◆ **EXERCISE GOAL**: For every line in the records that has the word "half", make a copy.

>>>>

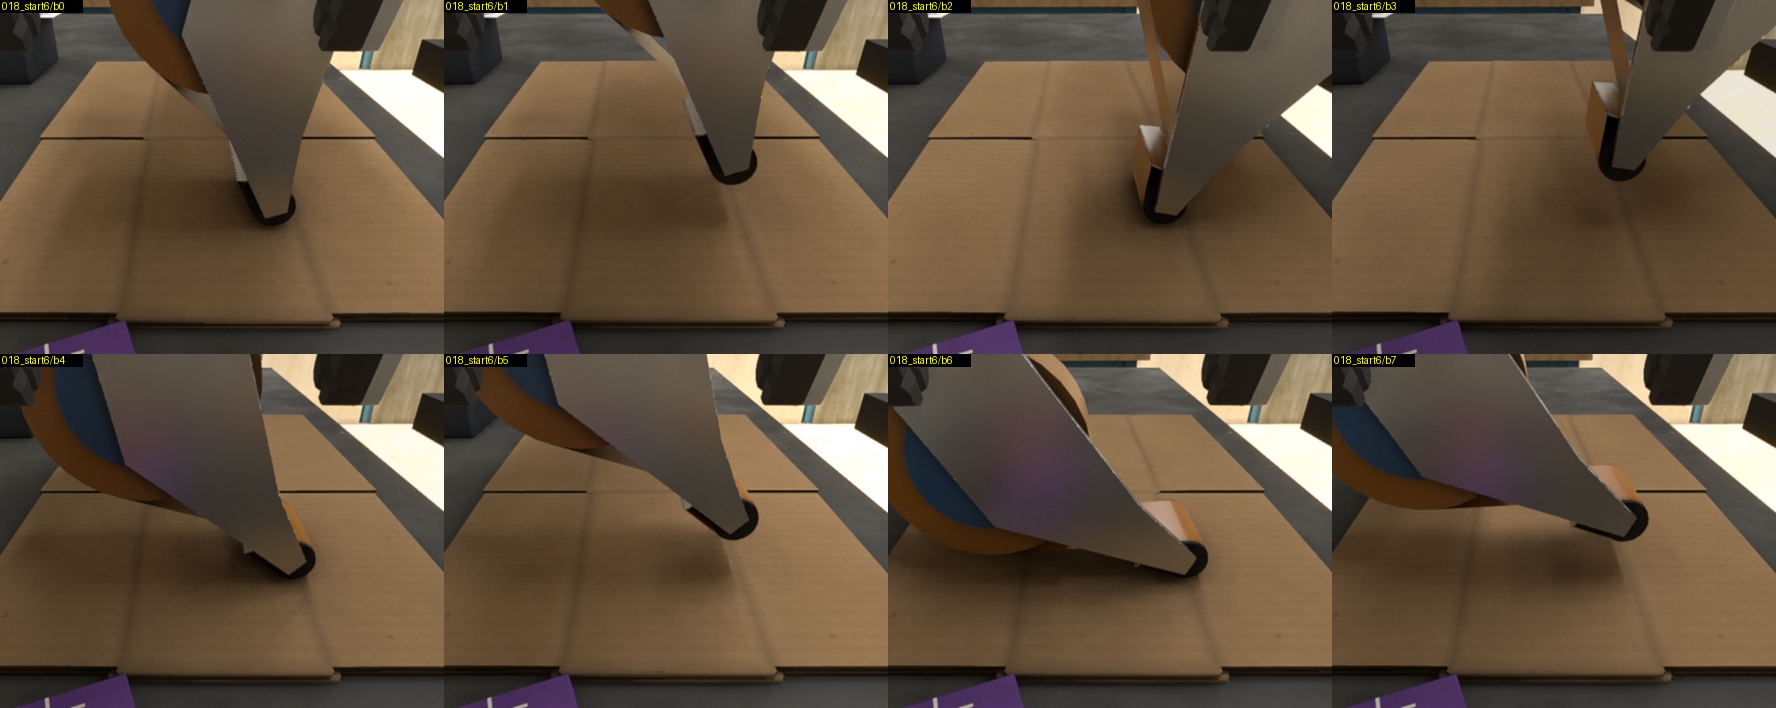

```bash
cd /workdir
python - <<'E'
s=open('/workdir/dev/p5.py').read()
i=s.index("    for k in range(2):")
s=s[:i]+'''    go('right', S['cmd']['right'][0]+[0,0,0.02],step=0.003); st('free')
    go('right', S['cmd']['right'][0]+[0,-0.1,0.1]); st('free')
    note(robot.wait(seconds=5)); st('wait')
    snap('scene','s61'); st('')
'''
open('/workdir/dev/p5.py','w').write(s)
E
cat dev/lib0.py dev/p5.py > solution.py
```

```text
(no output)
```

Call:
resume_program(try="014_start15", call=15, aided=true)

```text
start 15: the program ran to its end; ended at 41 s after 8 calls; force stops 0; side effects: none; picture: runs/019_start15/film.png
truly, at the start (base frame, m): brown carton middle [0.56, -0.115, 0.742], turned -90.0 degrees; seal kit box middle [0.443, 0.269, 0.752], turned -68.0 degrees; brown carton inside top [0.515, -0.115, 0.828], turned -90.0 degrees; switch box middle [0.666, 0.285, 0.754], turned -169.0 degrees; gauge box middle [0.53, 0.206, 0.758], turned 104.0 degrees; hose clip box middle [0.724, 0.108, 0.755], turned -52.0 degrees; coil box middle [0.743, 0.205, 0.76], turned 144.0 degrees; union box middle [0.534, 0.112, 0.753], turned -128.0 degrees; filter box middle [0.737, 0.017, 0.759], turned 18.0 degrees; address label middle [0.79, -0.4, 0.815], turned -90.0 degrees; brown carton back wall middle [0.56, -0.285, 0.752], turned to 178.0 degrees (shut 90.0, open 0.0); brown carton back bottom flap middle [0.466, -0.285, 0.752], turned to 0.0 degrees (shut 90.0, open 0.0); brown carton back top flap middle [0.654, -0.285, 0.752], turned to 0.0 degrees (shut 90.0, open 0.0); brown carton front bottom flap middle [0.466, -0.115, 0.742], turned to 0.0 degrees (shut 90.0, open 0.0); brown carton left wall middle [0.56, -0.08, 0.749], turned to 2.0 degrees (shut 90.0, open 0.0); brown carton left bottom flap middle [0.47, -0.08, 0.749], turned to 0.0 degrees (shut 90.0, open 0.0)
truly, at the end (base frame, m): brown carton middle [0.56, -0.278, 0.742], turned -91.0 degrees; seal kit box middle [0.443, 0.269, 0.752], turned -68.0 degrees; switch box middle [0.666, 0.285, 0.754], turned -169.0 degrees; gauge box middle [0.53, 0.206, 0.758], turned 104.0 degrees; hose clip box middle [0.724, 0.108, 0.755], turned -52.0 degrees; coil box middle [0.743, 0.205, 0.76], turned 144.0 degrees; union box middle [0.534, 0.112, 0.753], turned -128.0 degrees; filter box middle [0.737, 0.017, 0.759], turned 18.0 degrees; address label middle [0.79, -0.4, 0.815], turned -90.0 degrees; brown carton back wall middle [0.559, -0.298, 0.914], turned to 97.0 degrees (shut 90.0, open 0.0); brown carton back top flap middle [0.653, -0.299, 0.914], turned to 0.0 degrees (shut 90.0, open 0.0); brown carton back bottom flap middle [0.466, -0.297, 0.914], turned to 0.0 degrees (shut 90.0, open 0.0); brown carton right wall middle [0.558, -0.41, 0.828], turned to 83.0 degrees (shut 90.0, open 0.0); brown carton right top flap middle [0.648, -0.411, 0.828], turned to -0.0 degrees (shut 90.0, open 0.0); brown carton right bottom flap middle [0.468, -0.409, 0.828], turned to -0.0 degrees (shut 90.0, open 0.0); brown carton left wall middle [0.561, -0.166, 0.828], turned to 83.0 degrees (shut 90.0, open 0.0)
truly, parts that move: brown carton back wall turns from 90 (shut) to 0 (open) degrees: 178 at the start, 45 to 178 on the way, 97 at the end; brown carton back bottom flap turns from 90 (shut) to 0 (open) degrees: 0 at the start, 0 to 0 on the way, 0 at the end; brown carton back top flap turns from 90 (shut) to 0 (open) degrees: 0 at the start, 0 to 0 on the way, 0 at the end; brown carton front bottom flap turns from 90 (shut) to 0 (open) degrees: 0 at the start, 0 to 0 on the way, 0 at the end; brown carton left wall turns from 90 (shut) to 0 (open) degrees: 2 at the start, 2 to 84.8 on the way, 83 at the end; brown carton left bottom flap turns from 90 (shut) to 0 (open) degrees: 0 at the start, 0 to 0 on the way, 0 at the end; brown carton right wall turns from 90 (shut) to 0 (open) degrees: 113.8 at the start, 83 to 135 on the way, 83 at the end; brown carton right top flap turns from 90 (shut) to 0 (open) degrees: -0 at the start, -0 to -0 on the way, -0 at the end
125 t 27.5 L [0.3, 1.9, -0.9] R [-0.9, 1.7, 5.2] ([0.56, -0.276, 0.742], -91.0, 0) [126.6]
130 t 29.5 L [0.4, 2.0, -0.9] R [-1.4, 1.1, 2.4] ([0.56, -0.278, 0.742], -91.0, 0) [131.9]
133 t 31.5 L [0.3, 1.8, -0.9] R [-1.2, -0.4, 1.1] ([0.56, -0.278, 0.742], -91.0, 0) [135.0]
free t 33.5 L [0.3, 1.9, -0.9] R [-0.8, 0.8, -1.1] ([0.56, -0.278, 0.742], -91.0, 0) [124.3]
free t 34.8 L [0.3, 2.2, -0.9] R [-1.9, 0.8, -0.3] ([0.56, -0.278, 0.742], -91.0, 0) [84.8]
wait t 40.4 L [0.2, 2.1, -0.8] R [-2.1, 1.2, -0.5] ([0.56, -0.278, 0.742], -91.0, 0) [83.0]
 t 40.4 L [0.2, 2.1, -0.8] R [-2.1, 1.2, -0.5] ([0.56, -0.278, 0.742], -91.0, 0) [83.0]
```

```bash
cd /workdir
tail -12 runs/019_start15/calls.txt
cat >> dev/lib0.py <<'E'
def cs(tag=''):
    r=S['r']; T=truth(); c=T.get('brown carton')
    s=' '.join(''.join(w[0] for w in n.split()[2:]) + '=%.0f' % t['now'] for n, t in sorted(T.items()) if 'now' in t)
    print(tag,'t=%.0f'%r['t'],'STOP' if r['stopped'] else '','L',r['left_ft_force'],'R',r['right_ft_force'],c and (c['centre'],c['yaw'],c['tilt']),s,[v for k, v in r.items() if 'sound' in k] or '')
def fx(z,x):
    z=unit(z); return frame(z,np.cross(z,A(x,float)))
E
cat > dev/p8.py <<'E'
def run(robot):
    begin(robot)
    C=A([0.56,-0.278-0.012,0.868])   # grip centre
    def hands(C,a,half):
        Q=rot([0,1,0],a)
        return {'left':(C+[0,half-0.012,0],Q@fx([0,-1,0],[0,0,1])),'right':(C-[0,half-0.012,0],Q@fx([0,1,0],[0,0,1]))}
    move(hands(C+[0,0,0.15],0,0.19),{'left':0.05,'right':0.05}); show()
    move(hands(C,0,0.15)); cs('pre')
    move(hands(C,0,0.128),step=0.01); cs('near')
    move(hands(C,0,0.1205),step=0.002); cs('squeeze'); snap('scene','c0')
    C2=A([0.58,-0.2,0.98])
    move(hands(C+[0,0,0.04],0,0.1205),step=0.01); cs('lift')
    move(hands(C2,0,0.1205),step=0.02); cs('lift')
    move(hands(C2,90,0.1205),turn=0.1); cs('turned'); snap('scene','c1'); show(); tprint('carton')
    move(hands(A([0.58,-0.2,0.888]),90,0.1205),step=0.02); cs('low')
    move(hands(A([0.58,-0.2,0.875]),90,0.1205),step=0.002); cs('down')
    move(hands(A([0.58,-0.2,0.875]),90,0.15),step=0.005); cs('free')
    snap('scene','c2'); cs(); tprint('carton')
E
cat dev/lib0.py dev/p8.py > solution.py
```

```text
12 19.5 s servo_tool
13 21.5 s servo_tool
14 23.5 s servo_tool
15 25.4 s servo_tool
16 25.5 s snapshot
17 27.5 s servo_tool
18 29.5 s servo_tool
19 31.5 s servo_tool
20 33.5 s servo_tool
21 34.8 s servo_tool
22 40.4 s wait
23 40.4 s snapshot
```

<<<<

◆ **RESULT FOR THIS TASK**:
    def hands(C,a,half):
        return {'left':(C+[0,half-0.012,0],Q@fx([0,-1,0],[0,0,1])),'right':(C-[0,half-0.012,0],Q@fx([0,1,0],[0,0,1]))}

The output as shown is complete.